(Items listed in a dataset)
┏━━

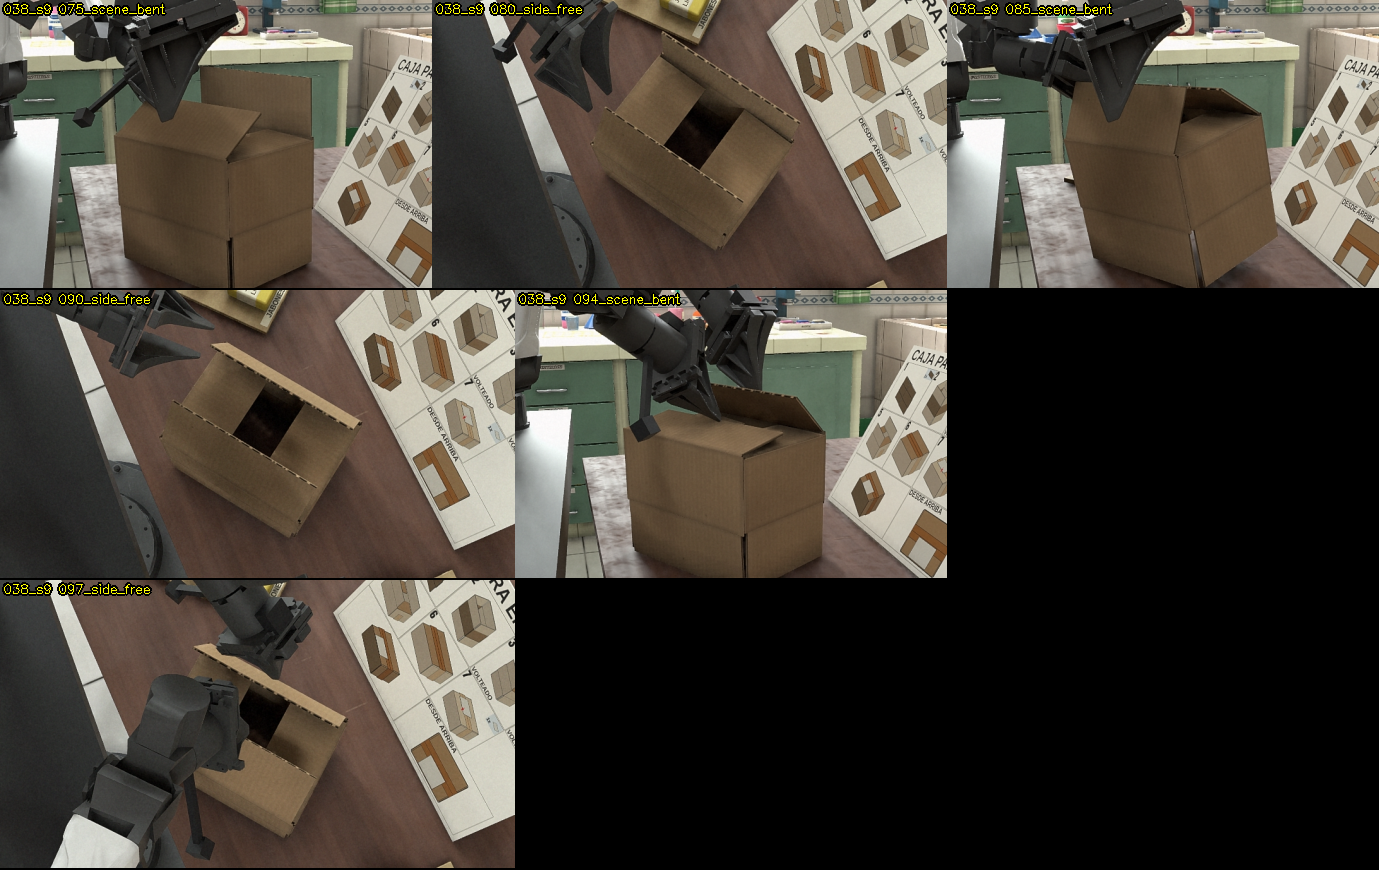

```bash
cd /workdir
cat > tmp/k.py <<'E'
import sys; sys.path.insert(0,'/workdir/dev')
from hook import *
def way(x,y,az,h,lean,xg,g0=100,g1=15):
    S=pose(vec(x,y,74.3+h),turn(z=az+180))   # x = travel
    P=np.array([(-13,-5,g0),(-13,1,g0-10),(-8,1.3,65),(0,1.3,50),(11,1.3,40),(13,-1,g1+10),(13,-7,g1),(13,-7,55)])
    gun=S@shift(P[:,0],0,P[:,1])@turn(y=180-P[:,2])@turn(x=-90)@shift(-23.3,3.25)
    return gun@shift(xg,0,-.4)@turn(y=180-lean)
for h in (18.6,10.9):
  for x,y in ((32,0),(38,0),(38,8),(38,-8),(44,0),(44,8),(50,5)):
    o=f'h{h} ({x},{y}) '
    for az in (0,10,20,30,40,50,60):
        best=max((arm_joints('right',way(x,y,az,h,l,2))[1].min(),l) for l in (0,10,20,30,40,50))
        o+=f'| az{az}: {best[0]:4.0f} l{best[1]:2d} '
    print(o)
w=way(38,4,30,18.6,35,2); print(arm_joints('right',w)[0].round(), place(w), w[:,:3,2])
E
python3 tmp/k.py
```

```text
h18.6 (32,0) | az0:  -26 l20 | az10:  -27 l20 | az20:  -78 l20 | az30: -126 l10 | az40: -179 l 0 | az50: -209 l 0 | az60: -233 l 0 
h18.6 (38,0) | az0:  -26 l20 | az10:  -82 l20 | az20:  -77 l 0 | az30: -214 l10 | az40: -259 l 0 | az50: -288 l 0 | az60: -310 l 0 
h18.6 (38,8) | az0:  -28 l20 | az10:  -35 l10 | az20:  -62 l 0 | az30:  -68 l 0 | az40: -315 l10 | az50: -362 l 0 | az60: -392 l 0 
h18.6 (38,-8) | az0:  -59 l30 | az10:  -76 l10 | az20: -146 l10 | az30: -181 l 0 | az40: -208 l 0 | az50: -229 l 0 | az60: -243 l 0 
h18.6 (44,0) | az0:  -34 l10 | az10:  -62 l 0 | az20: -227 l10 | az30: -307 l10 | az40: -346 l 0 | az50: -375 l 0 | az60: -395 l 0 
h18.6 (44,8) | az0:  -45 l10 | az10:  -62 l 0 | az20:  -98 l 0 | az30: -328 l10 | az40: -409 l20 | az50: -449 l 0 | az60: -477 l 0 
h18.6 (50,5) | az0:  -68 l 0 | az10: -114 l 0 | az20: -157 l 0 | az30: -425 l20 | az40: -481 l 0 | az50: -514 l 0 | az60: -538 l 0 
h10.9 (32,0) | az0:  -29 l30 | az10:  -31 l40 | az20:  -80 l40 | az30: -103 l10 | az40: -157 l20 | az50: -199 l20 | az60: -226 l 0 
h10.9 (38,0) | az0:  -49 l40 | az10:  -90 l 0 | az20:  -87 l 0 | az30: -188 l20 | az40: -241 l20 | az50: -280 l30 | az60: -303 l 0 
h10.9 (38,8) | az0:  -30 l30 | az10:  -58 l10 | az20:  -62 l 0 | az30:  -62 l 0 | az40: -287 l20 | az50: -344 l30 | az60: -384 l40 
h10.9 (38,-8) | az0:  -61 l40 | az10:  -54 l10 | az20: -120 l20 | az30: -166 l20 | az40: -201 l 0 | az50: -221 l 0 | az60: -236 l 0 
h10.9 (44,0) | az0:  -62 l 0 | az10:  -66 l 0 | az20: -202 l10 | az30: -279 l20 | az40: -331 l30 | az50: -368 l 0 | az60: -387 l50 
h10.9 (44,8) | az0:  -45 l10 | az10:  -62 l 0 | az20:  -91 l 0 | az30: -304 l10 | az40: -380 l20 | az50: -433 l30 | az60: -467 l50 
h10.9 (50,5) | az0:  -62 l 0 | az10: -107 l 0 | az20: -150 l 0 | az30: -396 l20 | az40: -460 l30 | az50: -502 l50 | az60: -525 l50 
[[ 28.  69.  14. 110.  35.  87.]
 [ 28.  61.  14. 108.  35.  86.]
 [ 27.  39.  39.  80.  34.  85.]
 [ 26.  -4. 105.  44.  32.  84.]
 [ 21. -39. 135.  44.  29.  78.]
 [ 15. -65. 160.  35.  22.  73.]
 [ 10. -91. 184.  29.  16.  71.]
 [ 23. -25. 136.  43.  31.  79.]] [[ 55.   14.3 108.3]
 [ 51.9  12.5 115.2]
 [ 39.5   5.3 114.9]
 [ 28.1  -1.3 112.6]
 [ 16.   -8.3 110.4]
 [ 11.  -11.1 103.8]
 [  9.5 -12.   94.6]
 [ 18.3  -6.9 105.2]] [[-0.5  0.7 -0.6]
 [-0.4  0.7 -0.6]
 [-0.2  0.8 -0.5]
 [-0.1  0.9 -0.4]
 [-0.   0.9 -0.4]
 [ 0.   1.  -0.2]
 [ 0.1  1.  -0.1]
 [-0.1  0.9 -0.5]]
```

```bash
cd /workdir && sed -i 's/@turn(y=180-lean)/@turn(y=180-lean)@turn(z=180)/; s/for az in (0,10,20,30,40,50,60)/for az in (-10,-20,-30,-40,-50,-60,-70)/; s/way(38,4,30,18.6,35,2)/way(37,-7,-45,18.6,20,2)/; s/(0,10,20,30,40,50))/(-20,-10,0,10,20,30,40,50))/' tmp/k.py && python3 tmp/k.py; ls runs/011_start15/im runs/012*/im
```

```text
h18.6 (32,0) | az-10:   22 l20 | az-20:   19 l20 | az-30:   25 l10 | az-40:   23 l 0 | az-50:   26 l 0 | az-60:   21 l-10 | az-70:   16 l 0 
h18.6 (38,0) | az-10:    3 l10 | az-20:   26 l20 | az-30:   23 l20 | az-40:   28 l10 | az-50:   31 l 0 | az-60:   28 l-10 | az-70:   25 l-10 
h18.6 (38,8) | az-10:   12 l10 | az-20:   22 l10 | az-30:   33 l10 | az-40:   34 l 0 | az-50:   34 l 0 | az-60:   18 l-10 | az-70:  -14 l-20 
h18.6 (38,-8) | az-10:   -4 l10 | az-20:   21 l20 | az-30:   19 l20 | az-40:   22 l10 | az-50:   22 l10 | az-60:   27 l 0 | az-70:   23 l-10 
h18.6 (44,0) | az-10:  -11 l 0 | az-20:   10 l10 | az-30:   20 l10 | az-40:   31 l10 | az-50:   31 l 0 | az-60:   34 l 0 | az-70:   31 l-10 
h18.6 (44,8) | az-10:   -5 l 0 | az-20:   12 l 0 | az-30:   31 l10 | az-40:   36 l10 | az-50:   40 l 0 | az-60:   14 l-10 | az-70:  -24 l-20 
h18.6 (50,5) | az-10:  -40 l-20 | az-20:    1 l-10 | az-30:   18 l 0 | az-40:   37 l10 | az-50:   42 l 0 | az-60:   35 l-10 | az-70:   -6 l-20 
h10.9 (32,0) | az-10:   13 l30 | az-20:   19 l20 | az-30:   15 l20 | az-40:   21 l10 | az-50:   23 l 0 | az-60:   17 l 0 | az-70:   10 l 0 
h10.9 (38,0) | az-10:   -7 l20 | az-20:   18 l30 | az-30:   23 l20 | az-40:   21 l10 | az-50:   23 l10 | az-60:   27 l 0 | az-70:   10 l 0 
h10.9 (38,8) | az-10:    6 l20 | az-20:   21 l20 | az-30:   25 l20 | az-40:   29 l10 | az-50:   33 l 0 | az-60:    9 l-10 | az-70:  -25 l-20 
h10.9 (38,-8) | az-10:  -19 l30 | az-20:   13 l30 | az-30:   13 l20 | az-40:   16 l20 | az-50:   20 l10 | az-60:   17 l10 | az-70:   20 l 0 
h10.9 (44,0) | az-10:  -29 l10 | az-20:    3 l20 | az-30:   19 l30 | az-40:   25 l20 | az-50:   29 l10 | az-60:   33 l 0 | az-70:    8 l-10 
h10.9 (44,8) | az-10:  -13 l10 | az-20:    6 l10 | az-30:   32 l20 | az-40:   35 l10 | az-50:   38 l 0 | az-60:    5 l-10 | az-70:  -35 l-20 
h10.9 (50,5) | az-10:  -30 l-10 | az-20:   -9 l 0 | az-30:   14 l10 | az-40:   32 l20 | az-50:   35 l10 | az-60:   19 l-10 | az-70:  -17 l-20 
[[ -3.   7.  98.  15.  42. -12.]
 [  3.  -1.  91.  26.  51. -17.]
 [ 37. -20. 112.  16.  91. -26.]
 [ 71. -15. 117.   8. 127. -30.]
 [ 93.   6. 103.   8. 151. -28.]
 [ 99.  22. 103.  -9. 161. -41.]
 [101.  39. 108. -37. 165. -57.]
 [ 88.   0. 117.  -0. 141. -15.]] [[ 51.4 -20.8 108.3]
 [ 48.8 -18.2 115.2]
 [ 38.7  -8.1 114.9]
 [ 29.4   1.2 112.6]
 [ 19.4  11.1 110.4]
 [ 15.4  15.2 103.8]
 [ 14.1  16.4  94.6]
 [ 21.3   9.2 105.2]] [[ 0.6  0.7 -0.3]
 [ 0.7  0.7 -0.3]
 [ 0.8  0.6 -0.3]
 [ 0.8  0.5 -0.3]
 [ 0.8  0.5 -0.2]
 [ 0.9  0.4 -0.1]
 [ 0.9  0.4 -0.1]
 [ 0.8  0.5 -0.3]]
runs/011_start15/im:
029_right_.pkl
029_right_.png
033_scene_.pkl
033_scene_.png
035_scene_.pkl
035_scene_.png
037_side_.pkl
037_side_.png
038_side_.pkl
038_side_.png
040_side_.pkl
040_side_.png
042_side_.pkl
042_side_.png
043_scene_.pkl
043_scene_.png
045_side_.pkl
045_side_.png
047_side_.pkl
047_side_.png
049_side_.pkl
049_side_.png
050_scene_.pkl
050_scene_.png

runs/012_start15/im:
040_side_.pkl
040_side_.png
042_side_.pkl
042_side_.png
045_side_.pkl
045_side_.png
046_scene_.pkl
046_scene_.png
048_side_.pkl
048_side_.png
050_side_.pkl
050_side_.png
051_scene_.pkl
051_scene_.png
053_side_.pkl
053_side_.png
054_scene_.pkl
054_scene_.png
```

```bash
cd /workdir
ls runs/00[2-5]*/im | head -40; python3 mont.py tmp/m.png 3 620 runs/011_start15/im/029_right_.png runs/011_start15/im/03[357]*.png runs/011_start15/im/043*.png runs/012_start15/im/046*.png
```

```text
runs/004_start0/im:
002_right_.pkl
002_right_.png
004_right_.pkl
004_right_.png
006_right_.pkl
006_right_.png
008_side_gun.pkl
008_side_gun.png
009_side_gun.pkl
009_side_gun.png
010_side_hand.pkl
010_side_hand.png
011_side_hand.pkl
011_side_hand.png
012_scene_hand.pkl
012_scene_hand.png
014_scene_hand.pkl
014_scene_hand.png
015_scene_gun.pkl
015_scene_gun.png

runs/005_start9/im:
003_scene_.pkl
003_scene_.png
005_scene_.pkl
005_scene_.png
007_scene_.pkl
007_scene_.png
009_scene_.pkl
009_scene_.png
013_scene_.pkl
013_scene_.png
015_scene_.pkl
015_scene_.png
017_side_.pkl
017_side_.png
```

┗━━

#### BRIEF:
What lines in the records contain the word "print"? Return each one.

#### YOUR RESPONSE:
    print(o)
w=way(38,4,30,18.6,35,2); print(arm_joints('right',w)[0].round(), place(w), w[:,:3,2])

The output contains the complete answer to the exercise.